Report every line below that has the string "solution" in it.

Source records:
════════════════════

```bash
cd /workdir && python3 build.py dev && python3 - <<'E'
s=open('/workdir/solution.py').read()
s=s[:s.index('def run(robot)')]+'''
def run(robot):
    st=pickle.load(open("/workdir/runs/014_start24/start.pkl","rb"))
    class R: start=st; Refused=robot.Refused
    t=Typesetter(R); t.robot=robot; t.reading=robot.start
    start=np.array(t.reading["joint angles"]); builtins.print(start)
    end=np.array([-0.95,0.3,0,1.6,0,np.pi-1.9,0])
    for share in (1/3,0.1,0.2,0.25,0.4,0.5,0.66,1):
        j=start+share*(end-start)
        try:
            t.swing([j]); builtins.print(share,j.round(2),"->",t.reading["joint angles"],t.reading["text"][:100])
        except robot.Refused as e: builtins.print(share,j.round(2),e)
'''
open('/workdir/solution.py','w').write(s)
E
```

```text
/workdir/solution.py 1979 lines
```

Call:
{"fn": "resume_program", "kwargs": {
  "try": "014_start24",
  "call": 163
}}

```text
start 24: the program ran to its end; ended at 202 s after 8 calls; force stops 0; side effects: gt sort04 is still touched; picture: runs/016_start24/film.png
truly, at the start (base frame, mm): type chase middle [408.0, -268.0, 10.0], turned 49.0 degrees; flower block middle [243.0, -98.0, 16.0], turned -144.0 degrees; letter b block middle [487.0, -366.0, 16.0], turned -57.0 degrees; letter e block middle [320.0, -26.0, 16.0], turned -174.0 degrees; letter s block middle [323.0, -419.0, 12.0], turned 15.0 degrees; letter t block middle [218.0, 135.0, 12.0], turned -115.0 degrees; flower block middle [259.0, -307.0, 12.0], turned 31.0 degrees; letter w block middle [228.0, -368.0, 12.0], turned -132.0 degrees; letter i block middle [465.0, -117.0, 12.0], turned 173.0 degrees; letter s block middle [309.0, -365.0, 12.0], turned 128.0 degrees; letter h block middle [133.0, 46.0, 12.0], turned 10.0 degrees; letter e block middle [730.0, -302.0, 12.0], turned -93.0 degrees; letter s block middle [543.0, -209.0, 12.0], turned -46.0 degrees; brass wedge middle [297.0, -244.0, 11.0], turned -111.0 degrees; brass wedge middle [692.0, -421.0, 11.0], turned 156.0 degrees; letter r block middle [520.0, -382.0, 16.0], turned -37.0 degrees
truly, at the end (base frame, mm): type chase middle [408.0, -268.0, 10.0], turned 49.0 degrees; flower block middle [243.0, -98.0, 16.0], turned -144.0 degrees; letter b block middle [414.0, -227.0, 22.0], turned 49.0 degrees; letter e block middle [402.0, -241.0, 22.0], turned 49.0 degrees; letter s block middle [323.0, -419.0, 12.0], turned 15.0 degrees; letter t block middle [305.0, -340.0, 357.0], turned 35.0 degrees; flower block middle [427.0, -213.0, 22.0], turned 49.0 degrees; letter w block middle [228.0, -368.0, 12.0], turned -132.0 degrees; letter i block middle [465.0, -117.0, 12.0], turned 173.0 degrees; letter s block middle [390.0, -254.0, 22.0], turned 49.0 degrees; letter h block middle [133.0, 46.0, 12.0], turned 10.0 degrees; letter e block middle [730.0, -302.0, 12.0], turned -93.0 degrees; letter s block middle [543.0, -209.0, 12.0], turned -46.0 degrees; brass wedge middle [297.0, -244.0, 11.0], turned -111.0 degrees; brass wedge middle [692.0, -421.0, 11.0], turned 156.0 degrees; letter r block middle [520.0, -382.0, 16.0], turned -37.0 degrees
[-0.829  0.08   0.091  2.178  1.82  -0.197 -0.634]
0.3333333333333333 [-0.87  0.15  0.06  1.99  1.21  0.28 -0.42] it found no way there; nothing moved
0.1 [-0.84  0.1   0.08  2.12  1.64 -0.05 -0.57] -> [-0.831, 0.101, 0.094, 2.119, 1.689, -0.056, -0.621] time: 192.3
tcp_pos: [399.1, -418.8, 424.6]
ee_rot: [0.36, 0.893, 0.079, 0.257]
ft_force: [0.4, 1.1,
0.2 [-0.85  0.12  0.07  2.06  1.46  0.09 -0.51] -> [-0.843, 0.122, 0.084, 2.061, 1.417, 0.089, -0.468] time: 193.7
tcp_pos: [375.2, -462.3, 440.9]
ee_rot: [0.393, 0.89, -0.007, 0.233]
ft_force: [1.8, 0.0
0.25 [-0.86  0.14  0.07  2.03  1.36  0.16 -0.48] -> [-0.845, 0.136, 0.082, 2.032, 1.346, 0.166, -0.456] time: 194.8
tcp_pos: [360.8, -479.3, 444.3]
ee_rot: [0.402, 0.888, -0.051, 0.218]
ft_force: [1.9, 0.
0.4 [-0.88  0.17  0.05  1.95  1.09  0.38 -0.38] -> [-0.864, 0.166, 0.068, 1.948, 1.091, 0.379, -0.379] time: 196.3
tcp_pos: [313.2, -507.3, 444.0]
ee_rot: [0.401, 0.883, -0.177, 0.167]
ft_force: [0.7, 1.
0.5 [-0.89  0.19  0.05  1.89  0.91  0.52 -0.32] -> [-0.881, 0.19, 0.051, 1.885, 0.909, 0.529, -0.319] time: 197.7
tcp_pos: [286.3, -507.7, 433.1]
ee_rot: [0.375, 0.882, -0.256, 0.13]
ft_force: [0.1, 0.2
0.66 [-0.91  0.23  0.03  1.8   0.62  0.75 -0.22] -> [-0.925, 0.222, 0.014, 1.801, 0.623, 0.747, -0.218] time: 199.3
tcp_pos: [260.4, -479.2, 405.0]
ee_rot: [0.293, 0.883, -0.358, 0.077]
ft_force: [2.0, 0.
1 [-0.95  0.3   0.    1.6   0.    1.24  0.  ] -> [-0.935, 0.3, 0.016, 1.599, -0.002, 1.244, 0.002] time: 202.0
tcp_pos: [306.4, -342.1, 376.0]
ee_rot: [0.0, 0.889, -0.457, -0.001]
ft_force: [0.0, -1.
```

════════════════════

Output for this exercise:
s=open('/workdir/solution.py').read()
open('/workdir/solution.py','w').write(s)
/workdir/solution.py 1979 lines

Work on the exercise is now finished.